1.Availability of structures suited to your needs in the locale your entering

2.Labor costs and availability in the area you are looking to locate to.

3.Inventory costs such as taxes in the locale and state, think California vs Nevada here.

4. So, what did you miss? Transportation. Is the location highly accessible by truckload, intermodal, and LTL modes? Can they service it daily? Will there be enough capacity available to your facility to handle your outbound shipping volumes? This is especially critical if you are a high volume FTL shipper. How far away are you from key markets you want to service, one day, two days, longer? How much does this matter, a lot or a little? From a transportation standpoint, is this going to make your life difficult? For example, in the winter, are you in a snowbelt location that could disrupt your ability to ship because carriers cannot get into your location.

Now let’s shift the key question set over to transportation costs. In transportation there are head haul and back haul markets. A good example is the northeast market. You pay a lot to run freight into the northeast because drivers don’t want to go there because its congested and hard to get around, and  there are also many toll roads.
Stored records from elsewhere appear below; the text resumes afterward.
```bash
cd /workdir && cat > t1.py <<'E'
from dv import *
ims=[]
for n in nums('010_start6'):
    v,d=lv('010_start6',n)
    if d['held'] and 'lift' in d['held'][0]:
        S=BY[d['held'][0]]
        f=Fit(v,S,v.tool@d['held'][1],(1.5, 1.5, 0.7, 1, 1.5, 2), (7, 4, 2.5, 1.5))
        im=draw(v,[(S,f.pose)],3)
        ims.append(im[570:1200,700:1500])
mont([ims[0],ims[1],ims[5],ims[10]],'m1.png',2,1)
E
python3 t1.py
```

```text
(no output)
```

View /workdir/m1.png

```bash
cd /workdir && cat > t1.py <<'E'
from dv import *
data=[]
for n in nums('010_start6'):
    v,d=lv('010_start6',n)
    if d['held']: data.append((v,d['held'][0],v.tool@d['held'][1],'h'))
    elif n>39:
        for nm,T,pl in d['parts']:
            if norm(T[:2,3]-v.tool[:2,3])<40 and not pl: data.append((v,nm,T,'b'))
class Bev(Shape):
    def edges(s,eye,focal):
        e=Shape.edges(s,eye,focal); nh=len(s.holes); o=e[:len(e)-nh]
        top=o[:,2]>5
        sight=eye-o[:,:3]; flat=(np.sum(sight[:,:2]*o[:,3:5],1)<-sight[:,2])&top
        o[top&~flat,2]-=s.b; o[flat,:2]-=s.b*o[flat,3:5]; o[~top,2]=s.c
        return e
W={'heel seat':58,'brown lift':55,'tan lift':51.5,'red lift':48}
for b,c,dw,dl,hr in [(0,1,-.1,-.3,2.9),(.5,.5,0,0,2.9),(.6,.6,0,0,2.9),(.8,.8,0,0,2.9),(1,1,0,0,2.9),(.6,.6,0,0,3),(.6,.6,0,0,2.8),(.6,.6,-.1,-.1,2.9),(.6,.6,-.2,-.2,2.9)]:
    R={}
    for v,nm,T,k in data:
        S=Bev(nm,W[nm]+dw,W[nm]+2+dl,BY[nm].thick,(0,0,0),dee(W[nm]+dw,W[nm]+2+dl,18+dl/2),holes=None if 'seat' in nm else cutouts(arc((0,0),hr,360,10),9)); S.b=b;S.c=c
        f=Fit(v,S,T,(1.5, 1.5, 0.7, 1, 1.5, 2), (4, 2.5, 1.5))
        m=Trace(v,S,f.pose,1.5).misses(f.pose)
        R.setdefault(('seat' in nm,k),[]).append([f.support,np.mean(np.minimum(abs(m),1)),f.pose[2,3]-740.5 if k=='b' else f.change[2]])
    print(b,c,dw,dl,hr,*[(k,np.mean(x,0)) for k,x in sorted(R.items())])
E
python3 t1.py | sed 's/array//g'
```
On top of that, and more importantly, there aren’t as many loads going out from the northeast as there are coming into the northeast. So, if you have a location shipping to the northeast a lot, then your freight rates will be higher than if you have a location in the northeast that you are shipping out from.

Seasonal concerns are an issue. If you site in the deep south, you will have to contend with what is known as “produce season”. This is when every truck wants to go south to pick up produce going north. Rates into the deep south go way down (during this time frame) but capacity is hard (sometimes impossible) to find coming out from this area. Same holds true for “lawnmower” season in TN/Ohio market. There are examples of when seasonality works for or against you. Being cognizant of this is extremely important to your warehouse siting decisions. You could end up putting yourself in a more/less competitive position by making the right or wrong warehouse location decision.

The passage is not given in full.